Deauville and its gallic love affaire with Chanel
Historicism has always been central for a fashion house like Chanel, an intrinsic part of its DNA, it helps new generations understand the golden era of couture through the lenses of new creative directors. Reminiscing “the good old days” is a societal tendency that arises in times of uncertainty as a form of finding familiarity and defying the hostility to the unknown. That is perhaps the reason that, in a fast-paced world like nowadays, Virginie Viard looked back at the brand’s roots in Deauville, the lavish French locality that inspired the Chanel allure.
The show, one of Paris fashion week’s most expected rendezvous, began with a short film starring Brad Pitt and one of the house muses, Penelope Cruz. Screened over the catwalk, it was a tribute to Un homme et une femme, the gallic classic that won the Palme d’Or at the Cannes Film Festival in 1966 and versed about the love affair between a widow and a widower.

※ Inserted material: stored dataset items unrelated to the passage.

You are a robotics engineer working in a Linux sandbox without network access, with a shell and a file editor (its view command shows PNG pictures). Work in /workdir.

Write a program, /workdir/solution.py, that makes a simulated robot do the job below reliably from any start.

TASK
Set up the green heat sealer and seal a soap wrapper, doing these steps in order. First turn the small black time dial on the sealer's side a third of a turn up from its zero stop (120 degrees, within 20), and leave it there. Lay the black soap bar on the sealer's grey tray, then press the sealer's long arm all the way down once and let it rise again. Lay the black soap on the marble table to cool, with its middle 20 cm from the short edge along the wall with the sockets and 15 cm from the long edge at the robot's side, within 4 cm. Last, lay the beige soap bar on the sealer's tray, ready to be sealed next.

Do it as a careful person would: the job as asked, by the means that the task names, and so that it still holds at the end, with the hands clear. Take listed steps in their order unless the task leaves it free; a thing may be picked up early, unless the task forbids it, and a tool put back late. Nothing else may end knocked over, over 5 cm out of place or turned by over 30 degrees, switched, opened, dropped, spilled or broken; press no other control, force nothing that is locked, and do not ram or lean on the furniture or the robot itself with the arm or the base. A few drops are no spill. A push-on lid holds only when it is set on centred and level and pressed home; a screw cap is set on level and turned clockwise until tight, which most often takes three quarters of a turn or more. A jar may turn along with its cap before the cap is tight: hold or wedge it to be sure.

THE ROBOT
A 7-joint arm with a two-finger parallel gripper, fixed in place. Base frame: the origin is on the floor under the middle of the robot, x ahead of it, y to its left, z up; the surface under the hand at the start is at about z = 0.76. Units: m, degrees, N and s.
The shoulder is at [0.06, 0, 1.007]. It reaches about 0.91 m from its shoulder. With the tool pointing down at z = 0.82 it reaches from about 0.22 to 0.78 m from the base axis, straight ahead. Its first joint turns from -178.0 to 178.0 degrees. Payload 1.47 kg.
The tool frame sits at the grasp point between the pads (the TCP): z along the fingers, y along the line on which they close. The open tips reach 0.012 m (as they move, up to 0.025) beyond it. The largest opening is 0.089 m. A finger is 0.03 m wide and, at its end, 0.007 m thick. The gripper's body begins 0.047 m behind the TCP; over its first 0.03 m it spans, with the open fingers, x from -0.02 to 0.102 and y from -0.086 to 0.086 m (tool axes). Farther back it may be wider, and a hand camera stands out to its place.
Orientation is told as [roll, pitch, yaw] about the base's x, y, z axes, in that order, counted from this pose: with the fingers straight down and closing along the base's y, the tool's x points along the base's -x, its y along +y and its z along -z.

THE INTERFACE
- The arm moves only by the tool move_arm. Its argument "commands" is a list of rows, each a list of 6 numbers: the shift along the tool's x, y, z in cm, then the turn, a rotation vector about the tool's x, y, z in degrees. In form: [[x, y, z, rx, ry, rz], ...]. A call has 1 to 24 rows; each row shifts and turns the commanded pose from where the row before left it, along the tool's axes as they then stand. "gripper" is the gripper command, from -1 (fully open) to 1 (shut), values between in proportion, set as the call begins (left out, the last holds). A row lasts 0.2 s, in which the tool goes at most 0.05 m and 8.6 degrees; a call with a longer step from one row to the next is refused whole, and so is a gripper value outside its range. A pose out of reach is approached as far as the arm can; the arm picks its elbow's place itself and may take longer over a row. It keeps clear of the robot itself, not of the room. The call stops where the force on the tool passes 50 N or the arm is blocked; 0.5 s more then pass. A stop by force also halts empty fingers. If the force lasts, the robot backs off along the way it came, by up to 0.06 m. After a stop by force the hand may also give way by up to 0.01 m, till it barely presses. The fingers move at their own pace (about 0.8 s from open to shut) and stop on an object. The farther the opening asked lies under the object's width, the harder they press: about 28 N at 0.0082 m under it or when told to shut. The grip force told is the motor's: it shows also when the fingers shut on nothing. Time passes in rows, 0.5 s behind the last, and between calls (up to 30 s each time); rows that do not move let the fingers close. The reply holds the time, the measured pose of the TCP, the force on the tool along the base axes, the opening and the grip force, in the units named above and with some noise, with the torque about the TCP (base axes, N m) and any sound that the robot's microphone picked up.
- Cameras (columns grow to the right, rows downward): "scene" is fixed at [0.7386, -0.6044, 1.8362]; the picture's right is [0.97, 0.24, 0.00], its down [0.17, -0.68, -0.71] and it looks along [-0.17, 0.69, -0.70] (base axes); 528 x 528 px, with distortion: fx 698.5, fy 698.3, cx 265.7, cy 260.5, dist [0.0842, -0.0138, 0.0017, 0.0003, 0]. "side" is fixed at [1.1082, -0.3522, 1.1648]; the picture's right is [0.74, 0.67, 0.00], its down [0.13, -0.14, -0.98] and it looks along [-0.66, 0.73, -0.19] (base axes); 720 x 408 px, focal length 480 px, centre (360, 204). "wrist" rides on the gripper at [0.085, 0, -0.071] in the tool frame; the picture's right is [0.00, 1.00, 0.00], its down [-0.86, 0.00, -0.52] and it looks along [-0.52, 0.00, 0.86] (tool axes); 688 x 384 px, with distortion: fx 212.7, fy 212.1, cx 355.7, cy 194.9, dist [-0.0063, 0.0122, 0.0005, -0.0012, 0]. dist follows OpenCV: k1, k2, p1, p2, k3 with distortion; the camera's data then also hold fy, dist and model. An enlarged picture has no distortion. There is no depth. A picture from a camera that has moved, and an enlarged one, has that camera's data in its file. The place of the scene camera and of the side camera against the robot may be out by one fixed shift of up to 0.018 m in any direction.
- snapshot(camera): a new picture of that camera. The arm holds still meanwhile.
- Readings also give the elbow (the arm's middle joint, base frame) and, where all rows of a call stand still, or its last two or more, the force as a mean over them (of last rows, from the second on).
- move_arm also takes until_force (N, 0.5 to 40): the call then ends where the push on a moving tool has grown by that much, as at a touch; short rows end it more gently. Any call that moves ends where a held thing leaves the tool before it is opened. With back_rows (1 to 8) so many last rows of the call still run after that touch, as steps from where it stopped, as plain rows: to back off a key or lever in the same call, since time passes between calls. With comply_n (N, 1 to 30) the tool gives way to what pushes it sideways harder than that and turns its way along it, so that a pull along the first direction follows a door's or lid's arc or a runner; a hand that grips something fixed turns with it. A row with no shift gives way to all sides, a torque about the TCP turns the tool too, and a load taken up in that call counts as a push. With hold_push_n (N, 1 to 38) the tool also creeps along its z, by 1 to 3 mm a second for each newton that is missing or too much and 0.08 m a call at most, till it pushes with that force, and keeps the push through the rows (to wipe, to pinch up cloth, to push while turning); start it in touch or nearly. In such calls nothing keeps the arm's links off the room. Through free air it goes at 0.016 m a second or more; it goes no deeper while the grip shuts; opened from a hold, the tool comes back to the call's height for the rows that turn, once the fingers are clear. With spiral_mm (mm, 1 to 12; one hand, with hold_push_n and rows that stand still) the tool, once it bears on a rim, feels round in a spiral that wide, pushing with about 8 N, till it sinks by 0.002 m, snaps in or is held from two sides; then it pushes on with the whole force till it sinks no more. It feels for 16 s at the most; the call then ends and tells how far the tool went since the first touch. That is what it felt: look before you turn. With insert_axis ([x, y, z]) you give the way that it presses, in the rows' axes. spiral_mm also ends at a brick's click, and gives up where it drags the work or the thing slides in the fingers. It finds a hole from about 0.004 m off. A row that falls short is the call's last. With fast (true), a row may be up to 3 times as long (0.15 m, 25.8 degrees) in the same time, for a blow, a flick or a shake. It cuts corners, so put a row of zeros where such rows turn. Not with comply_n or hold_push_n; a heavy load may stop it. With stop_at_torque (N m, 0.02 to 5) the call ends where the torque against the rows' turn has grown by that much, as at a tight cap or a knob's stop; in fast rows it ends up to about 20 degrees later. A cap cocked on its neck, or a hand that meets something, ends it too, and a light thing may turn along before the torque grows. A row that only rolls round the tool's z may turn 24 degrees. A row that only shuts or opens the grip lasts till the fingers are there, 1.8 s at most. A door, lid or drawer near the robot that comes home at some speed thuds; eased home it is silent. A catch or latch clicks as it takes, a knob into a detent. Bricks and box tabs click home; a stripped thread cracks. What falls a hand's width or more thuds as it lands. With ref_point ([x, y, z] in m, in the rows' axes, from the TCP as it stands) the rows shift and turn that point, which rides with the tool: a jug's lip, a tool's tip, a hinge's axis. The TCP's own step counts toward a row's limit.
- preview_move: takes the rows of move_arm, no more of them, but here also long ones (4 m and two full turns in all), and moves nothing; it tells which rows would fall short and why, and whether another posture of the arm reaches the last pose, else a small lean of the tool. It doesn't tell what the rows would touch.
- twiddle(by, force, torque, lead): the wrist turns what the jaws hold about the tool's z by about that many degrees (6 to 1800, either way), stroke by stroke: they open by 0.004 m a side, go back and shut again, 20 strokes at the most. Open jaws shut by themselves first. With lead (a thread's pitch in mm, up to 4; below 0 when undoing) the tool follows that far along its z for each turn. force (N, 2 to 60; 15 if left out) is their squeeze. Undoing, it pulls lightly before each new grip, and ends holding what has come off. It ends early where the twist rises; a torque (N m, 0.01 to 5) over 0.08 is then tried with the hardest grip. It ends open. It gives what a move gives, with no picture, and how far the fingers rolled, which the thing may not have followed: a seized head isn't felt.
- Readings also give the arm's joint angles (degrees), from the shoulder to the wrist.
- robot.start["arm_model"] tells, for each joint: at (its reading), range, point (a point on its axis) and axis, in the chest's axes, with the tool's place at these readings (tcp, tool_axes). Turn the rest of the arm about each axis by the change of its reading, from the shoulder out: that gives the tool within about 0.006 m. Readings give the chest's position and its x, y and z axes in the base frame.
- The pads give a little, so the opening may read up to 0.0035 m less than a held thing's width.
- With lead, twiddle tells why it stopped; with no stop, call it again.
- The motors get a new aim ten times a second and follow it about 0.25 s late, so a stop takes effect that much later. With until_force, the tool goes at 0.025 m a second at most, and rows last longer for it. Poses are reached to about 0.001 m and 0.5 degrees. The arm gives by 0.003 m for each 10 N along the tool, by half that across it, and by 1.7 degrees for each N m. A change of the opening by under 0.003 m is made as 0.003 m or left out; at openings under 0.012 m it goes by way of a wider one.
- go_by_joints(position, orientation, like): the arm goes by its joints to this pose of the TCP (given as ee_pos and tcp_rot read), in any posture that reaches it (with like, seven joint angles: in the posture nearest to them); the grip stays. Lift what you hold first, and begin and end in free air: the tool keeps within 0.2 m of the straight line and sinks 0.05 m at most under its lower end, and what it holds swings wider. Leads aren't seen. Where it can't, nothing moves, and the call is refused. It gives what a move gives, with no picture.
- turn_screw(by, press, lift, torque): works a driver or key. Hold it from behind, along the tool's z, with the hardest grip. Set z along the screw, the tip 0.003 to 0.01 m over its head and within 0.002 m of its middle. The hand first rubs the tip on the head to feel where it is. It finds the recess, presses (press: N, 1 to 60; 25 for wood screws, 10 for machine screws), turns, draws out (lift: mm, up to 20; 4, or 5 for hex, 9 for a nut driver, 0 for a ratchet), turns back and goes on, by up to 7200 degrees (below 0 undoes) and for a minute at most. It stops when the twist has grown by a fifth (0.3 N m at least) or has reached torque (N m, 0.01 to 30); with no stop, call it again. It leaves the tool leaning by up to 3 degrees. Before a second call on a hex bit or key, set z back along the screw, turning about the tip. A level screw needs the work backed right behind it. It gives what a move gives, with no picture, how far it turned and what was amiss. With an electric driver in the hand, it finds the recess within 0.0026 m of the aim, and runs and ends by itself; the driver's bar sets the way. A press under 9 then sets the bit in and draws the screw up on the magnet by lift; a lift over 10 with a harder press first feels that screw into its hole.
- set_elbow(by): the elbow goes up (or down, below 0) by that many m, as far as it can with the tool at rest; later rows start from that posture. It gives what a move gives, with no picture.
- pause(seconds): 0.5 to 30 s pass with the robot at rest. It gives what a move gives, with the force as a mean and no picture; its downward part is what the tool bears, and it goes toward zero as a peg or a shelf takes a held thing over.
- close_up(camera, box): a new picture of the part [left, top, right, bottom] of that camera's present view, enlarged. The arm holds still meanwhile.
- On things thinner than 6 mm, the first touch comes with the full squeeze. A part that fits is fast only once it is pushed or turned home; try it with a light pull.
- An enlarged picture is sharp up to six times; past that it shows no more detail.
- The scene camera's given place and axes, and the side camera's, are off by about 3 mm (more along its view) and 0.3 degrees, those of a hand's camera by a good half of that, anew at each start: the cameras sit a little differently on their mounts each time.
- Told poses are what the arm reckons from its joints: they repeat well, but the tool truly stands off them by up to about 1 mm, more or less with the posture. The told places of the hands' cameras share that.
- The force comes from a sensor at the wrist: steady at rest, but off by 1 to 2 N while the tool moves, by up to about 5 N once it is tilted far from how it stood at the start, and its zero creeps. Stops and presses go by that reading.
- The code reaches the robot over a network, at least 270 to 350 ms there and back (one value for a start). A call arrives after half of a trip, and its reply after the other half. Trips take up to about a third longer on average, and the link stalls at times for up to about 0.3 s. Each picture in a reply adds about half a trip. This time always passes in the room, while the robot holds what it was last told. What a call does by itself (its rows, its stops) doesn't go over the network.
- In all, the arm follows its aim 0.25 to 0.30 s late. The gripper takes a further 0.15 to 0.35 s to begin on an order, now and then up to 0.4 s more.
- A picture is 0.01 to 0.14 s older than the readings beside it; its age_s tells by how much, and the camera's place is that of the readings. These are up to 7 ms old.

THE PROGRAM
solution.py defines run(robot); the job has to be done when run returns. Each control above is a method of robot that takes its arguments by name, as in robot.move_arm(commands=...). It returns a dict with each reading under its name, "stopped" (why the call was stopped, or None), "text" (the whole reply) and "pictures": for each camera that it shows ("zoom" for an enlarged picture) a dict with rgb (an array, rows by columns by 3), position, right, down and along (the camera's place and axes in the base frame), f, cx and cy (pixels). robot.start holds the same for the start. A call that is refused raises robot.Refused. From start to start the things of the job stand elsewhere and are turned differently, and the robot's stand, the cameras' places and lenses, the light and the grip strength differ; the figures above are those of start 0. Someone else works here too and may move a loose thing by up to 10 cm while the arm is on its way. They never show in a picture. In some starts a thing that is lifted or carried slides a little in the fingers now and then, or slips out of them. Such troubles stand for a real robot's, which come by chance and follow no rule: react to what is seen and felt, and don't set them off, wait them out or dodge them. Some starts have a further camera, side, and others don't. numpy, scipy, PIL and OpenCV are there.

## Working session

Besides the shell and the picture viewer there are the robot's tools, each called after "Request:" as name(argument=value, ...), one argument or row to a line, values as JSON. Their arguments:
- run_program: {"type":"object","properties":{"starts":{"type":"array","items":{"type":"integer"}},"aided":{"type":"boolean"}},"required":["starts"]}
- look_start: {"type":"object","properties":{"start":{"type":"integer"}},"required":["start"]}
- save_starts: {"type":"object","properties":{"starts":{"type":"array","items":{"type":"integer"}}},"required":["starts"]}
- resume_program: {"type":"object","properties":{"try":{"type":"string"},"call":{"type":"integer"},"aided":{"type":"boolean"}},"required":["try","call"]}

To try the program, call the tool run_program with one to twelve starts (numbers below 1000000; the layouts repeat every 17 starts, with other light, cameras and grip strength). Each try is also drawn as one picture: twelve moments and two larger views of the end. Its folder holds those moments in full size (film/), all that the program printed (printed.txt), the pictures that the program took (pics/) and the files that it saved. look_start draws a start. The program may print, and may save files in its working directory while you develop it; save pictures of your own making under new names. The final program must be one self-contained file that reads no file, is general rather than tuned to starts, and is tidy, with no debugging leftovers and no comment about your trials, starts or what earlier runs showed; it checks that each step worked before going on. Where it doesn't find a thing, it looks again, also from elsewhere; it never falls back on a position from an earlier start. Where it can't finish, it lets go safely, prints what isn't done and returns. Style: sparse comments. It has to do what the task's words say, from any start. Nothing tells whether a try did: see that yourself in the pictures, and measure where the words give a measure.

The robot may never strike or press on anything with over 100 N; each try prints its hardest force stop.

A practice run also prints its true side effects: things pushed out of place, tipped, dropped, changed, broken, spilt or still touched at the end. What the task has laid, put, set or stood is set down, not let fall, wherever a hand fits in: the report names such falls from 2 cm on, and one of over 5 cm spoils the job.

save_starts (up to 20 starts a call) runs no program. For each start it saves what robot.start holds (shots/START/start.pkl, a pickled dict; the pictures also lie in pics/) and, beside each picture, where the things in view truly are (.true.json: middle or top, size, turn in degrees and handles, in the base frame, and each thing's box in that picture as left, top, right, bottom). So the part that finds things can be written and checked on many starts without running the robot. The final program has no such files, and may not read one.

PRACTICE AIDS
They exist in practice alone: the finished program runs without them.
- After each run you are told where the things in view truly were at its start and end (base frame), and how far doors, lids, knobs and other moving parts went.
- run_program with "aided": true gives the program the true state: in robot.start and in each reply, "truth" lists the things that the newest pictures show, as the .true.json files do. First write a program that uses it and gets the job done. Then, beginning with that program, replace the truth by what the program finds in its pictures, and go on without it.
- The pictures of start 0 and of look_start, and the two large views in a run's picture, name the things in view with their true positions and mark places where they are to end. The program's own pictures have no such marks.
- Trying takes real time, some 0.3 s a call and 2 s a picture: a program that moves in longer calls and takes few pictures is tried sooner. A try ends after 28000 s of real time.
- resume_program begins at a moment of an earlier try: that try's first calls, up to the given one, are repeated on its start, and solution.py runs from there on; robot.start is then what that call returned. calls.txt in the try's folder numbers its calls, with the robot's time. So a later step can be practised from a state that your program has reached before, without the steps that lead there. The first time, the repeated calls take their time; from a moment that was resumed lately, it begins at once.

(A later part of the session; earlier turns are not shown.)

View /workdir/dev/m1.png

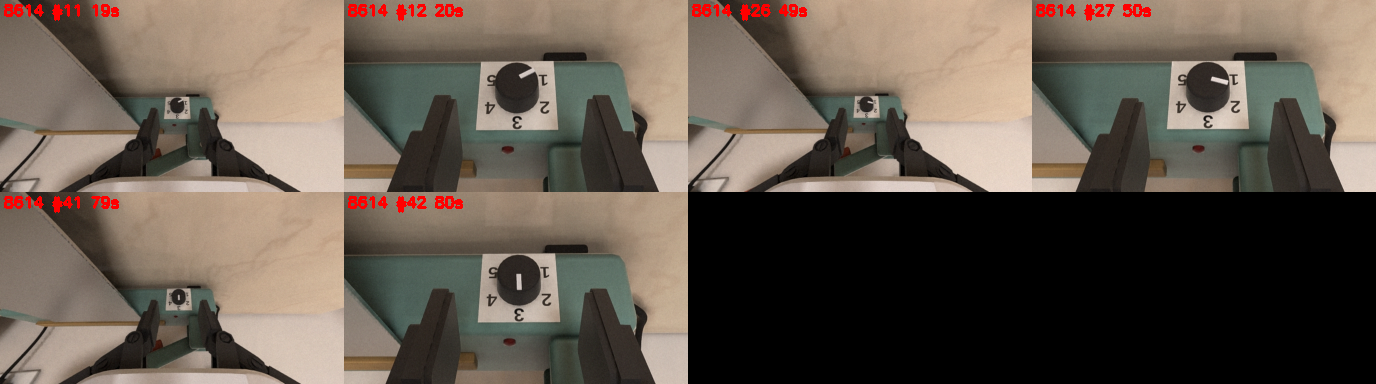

Deauville, which has named one of the brand’s citric perfumes, brought back the attendees to the seaside benches of the preferred French resort at the turn of the 20th century, just as the fragrance does with the power of its sea-scented breeze. That “aroma” was kept during the entirety of the show, which presented practical clothes for the women of today with a historic twist that draws a connection with the corset-less collections that the French Brittany inspired in Gabrielle Chanel.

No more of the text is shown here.